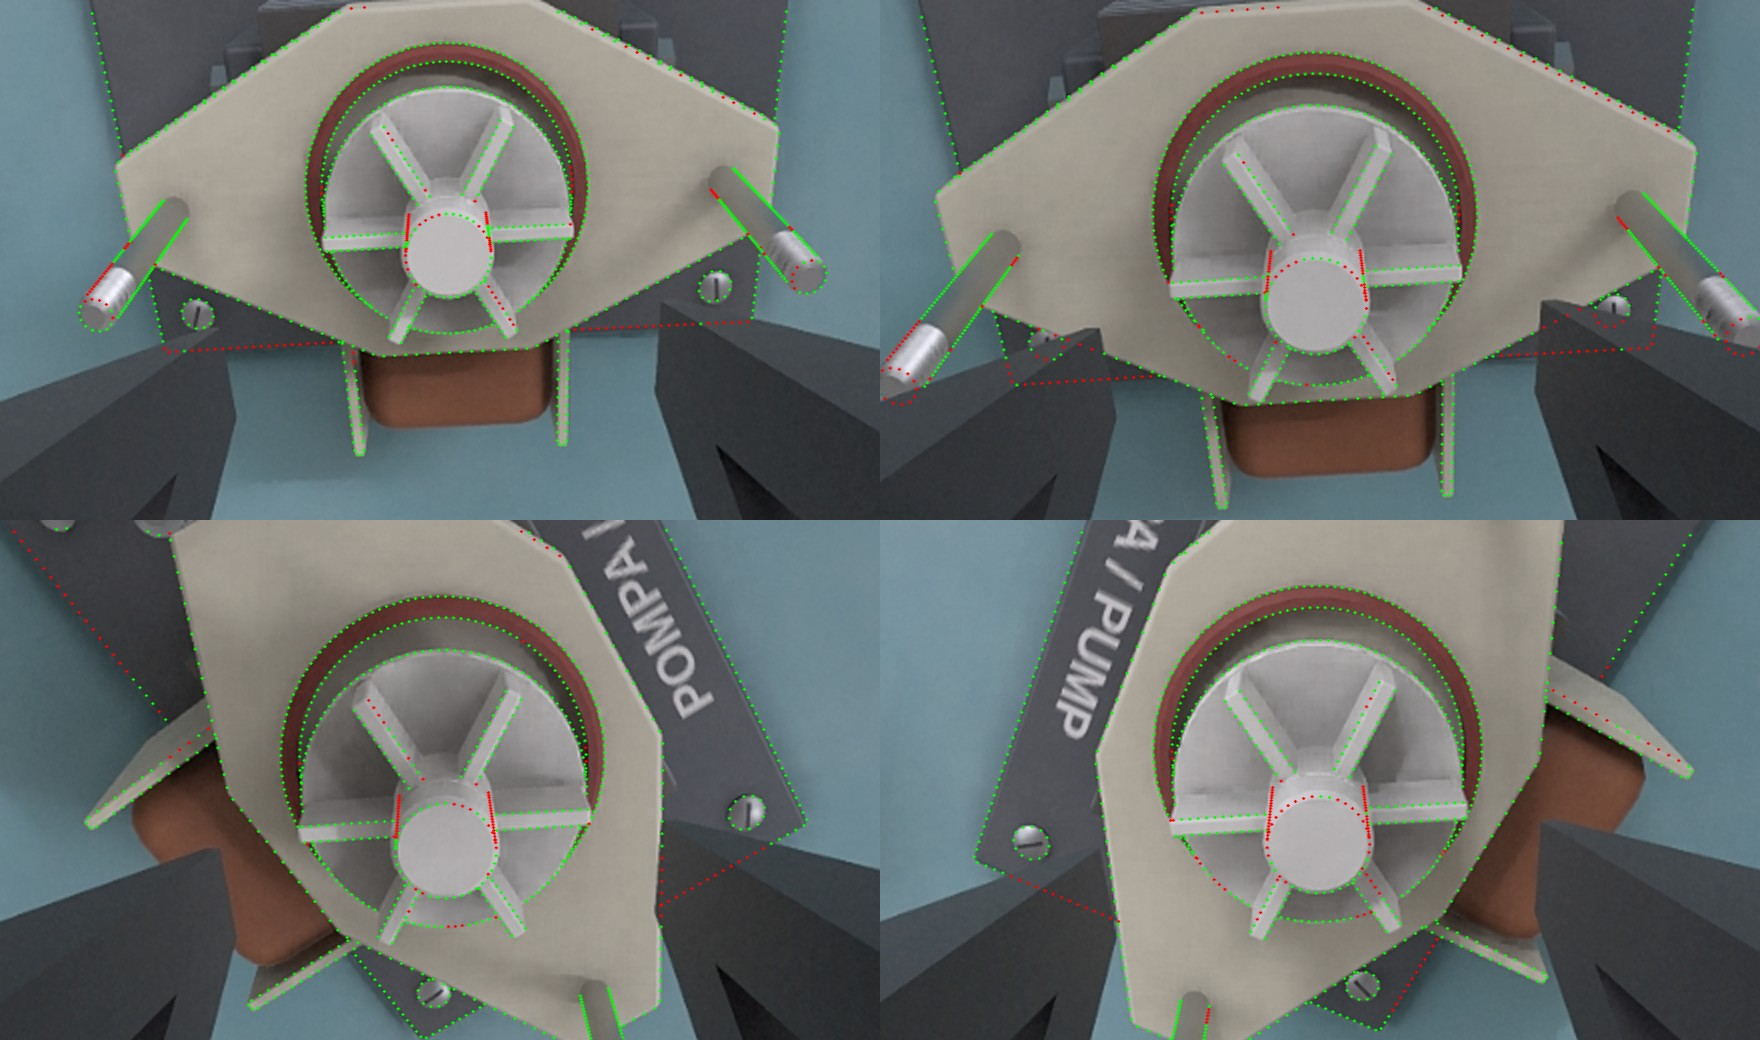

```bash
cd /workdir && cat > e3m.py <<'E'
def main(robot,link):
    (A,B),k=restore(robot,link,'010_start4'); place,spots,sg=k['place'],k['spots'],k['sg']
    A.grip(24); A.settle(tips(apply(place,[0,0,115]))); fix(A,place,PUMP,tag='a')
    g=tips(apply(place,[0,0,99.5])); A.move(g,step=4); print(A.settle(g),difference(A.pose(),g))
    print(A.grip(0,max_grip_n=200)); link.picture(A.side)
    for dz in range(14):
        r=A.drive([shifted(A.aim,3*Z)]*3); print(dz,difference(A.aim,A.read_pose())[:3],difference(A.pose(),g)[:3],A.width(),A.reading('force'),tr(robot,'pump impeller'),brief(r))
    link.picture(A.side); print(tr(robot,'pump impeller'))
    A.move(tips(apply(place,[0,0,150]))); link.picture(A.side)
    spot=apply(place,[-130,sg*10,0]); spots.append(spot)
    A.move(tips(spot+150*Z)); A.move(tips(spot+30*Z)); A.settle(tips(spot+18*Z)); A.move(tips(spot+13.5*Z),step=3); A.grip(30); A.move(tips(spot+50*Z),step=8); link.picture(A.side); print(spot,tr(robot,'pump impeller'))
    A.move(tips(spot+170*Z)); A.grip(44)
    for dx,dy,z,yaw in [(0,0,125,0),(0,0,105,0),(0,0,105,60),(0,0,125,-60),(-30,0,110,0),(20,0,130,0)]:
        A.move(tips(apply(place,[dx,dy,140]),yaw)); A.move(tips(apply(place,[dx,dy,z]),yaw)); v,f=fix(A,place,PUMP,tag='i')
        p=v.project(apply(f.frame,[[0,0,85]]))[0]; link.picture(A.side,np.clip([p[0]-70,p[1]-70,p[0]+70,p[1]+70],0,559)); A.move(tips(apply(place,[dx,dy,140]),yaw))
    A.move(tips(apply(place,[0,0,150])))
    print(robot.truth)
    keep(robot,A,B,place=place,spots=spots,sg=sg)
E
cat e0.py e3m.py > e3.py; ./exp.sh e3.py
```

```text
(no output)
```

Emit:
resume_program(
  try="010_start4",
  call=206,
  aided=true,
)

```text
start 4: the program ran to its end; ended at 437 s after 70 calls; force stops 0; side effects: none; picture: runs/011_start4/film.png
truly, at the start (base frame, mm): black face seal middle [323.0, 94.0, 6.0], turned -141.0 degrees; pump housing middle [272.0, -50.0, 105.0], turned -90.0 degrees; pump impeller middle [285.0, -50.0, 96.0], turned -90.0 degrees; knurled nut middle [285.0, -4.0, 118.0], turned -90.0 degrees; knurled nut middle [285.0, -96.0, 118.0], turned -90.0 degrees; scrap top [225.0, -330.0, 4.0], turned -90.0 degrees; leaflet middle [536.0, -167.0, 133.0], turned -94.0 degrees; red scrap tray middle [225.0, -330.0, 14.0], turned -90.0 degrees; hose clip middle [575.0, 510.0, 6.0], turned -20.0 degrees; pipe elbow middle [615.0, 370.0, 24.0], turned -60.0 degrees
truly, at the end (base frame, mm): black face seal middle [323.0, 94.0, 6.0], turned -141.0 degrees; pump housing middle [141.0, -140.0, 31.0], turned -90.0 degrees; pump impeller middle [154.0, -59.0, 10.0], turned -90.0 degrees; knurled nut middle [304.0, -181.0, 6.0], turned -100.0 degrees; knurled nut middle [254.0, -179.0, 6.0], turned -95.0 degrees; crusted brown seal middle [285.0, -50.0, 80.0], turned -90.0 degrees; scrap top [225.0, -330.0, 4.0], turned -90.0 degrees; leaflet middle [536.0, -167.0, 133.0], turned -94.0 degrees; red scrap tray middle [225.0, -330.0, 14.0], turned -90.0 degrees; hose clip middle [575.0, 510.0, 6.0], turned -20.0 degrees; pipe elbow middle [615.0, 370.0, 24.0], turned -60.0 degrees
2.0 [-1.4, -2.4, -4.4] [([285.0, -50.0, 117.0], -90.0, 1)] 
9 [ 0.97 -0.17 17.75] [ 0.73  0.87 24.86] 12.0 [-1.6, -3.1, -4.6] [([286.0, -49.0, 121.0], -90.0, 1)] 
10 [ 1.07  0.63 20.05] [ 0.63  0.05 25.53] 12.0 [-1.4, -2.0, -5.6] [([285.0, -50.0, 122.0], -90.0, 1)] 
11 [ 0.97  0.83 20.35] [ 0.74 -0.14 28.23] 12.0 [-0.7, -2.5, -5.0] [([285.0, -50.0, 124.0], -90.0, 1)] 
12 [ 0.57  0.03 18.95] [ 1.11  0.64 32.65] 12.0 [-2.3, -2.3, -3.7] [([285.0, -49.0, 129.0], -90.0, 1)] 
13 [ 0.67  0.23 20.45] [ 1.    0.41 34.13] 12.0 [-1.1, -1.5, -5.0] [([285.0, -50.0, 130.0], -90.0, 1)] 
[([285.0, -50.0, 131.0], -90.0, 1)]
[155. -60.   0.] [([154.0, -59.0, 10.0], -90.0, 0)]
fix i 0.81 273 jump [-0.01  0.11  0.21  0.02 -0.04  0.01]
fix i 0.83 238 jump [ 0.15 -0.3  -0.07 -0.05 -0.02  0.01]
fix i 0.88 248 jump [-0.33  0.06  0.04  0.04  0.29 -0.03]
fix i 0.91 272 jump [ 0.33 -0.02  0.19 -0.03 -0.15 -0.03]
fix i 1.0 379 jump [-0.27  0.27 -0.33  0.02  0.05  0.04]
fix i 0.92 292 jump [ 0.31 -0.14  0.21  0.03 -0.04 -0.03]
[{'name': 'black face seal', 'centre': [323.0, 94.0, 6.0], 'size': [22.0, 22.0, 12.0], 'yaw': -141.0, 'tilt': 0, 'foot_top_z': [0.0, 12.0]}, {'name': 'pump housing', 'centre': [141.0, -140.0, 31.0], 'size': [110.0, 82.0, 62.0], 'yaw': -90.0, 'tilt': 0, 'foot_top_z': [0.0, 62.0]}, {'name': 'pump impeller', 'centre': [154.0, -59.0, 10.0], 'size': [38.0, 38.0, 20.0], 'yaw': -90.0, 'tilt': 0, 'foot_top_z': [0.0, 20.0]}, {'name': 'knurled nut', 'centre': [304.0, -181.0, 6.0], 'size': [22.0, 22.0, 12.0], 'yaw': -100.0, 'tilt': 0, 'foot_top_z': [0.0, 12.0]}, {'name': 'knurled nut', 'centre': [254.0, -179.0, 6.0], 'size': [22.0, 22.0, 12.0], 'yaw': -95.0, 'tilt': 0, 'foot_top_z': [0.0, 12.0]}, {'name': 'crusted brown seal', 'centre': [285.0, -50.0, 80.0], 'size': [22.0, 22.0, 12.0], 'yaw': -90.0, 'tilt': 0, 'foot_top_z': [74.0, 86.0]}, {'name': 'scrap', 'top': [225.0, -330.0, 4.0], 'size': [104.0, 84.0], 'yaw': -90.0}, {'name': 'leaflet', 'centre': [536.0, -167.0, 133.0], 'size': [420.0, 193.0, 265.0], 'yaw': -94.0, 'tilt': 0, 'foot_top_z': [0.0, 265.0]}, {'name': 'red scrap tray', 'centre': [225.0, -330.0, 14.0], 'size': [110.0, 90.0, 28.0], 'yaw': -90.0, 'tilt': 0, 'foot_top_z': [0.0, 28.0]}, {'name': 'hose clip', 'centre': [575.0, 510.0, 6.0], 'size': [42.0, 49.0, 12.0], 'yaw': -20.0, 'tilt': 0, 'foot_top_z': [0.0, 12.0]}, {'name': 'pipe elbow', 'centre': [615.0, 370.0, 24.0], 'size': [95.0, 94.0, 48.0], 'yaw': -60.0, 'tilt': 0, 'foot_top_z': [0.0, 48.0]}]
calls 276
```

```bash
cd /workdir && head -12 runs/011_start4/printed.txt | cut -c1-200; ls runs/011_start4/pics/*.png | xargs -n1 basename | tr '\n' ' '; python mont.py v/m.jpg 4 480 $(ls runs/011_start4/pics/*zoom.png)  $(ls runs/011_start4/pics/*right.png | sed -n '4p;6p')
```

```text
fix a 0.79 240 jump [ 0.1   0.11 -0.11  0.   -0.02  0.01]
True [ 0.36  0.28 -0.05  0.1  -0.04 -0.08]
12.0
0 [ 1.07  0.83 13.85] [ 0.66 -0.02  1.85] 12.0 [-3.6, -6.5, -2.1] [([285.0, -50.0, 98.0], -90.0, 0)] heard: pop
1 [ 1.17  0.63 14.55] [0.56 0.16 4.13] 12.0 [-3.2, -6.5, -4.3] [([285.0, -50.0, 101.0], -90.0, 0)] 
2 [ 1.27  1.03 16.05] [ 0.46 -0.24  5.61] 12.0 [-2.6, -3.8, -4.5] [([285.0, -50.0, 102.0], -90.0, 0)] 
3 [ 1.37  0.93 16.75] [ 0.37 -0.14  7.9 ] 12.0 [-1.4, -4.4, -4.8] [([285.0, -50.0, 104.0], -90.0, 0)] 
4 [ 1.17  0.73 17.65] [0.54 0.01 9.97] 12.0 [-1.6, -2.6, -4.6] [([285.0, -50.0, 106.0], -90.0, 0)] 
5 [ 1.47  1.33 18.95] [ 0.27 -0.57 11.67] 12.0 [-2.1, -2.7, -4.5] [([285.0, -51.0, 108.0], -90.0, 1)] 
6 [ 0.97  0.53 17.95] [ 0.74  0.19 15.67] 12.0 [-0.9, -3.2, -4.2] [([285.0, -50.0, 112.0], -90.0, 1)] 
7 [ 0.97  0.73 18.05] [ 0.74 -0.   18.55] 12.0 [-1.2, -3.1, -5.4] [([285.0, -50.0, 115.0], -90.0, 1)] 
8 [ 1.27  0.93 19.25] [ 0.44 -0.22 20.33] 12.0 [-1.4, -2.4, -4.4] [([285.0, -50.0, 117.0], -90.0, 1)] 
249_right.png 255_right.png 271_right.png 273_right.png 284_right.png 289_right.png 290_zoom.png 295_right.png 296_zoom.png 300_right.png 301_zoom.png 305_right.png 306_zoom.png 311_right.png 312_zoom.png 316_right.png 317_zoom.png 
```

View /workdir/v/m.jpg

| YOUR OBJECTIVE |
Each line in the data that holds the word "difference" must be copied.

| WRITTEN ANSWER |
    g=tips(apply(place,[0,0,99.5])); A.move(g,step=4); print(A.settle(g),difference(A.pose(),g))
        r=A.drive([shifted(A.aim,3*Z)]*3); print(dz,difference(A.aim,A.read_pose())[:3],difference(A.pose(),g)[:3],A.width(),A.reading('force'),tr(robot,'pump impeller'),brief(r))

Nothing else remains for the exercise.